Деву Соломифь положили в каменный ящик, засыпали землей и нарекли получившийся холм Обрат-Бугром в знак того, что она вернется. Несколько дней на вершине шел пир. Возлюбленный Соломифи, он же ее убийца, рыдал и рубил головы рабам до тех пор, пока холм не пропитался их кровью до основания. Потом он ушел из этих краев и больше не появлялся.

Дева Соломифь была известна в округе как колдунья и поэтому в первые годы никто не приходил за ее сокровищами.

Только потом, когда дурная память исчезла и страх рассеялся, воры потянулись чередой. Первого Соломифь, истомившаяся в заточении, убила сразу. Затем нашла удовольствие в игре и не торопилась убивать - души воров и так рано или поздно попадали в ее плен.

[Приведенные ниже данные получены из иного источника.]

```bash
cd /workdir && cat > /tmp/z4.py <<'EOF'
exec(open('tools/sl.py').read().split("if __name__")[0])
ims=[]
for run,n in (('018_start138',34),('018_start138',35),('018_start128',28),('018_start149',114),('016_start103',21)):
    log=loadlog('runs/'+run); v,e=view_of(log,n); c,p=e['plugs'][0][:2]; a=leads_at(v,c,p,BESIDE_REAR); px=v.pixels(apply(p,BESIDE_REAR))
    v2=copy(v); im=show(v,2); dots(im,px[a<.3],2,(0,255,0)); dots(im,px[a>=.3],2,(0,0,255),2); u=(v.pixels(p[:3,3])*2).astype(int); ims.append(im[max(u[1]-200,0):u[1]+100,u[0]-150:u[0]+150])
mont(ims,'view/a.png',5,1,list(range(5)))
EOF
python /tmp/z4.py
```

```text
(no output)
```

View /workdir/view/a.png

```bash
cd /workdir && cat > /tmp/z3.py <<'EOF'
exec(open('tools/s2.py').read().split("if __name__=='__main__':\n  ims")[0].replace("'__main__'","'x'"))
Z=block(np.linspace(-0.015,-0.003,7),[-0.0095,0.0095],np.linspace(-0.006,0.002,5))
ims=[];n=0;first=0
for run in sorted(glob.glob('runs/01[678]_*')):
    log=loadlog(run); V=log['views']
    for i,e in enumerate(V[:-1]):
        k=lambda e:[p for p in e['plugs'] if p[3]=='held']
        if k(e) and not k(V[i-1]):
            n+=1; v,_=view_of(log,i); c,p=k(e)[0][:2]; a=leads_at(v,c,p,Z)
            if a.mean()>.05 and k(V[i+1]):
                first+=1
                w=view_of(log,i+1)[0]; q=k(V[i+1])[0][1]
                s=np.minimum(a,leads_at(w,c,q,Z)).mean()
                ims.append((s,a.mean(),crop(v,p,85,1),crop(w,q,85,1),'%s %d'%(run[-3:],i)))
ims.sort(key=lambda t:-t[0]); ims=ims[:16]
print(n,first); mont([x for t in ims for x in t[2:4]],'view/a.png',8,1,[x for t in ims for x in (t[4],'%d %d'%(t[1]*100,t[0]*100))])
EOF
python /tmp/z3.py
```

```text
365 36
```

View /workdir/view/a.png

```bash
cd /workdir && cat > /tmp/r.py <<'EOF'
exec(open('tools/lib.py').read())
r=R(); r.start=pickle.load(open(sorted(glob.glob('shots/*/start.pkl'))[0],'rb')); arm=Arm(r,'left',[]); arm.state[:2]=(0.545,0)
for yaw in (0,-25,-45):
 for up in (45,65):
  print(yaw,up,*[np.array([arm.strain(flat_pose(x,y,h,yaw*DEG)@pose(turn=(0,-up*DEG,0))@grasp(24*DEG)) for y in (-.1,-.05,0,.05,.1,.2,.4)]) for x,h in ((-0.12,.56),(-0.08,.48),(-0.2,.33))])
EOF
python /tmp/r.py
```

О, можно рассказать, как вел себя каждый из тех, кто ныне висят рядком на нитке. Кто-то вел себя достойно, кто-то наоборот. Одни боролись, другие молились, третьи сходили с ума. Помнится, один сумасшедший юноша объяснялся деве в любви, да так и умер, целуя ее череп. Иногда, когда копателей было двое или больше, она стравливала их между собой, и они, вместо того, чтобы работать, ловили друг друга в темноте, либо, напуганные, сидели в разных углах.